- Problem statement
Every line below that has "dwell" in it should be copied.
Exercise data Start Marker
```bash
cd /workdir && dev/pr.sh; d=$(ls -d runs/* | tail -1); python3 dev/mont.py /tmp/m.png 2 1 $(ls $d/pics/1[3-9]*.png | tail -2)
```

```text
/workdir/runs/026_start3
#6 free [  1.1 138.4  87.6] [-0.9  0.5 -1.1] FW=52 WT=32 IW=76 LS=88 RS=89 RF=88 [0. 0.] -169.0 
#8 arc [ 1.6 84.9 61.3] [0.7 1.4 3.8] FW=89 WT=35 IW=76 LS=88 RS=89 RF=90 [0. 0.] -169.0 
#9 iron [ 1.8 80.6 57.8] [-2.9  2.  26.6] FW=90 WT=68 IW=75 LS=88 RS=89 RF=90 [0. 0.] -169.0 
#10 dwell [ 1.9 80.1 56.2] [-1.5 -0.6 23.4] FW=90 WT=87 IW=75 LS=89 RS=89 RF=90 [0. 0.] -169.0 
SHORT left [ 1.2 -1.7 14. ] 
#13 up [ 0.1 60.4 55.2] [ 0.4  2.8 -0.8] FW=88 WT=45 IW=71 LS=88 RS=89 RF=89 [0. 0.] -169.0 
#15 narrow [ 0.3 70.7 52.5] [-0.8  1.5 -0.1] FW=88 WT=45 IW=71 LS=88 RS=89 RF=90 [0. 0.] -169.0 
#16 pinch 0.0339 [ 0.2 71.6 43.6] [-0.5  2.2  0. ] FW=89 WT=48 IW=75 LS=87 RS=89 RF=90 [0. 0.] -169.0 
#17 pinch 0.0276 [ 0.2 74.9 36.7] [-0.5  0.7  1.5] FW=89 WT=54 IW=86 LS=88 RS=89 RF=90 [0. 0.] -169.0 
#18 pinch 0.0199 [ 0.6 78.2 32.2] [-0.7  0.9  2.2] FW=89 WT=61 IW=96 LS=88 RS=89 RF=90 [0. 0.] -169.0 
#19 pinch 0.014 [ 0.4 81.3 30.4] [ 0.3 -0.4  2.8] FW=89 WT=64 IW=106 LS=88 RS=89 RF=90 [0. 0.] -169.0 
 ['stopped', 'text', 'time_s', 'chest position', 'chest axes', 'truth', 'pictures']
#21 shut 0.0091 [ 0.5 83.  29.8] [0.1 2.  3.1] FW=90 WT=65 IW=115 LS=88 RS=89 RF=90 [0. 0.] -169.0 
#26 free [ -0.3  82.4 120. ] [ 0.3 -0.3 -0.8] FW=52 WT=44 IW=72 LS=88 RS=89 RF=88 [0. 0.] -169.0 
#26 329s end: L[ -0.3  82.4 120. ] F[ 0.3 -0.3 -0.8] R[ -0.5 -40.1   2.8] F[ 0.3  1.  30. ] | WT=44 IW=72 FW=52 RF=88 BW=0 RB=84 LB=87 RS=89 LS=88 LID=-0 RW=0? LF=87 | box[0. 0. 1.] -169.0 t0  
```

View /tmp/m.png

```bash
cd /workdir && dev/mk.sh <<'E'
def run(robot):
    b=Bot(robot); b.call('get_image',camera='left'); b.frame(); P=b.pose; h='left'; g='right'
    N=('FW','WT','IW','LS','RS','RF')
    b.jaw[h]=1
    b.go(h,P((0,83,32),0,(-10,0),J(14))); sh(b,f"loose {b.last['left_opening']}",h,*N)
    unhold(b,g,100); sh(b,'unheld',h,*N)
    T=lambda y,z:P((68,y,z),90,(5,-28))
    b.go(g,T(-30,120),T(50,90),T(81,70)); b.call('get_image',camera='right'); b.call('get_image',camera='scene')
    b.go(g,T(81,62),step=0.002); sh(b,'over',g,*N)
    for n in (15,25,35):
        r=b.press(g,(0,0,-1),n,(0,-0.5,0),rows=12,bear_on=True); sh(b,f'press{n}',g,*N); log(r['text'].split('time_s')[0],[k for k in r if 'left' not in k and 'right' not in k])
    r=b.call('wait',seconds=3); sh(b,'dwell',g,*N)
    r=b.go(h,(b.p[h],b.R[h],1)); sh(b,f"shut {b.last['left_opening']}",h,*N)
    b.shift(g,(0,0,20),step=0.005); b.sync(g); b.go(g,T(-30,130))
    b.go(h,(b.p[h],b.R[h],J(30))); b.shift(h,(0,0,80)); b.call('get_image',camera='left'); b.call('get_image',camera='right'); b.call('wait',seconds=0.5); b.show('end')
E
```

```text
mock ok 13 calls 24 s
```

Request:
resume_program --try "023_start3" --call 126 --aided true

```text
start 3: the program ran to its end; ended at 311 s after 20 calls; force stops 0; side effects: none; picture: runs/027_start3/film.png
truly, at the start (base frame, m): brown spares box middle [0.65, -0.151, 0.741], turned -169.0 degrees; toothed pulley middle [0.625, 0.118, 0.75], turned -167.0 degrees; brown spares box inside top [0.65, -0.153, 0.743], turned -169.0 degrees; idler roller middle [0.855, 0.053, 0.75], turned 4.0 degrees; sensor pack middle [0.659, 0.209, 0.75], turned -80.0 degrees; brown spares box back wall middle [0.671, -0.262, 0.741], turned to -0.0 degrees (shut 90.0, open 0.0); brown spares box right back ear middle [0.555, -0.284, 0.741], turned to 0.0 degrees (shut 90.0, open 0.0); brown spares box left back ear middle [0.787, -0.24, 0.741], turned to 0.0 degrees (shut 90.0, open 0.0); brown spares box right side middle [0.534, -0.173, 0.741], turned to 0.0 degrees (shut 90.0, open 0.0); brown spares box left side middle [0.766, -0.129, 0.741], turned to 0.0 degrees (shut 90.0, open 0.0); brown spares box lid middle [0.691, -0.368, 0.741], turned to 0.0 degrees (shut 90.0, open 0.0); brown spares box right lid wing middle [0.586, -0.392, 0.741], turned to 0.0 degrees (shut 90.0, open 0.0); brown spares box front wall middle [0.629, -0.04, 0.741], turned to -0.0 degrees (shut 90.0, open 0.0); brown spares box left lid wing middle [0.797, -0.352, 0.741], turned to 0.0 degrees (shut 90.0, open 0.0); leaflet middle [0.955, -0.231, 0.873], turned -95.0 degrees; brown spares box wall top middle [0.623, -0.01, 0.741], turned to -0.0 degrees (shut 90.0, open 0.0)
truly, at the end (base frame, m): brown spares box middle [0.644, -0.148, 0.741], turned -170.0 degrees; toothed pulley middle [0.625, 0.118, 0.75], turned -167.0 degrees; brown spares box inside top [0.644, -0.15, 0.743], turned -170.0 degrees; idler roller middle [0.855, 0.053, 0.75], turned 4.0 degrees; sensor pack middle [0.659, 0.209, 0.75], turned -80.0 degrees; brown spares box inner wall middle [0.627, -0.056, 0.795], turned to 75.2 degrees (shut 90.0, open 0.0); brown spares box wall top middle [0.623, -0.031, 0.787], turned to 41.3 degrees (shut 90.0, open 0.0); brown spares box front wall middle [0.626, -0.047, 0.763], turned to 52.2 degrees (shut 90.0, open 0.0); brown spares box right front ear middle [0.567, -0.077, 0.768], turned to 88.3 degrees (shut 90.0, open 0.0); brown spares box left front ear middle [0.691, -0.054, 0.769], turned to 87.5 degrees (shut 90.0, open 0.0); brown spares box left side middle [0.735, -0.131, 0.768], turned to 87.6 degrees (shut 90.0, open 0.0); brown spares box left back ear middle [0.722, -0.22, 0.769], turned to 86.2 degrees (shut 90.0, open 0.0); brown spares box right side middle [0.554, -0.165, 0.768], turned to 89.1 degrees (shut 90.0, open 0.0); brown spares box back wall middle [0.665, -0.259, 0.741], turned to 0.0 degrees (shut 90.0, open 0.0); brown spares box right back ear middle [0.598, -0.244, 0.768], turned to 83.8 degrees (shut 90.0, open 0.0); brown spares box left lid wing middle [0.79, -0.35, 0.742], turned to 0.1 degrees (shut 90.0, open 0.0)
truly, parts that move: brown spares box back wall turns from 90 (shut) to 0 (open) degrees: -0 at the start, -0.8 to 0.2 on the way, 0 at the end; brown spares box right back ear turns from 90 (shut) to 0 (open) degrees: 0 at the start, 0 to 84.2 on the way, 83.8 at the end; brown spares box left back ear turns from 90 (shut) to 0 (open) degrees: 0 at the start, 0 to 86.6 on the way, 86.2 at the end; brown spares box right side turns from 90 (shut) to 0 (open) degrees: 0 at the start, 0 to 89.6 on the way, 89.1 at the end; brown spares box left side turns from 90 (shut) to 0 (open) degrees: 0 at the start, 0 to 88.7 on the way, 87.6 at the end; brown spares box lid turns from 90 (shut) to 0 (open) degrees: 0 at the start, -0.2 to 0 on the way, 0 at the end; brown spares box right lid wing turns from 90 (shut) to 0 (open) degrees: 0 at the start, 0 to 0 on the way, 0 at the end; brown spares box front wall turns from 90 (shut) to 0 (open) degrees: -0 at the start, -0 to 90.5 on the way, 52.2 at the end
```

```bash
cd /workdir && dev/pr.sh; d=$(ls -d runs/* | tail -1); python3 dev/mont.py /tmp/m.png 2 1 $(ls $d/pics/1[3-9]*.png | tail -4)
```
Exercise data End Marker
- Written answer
#10 dwell [ 1.9 80.1 56.2] [-1.5 -0.6 23.4] FW=90 WT=87 IW=75 LS=89 RS=89 RF=90 [0. 0.] -169.0 
    r=b.call('wait',seconds=3); sh(b,'dwell',g,*N)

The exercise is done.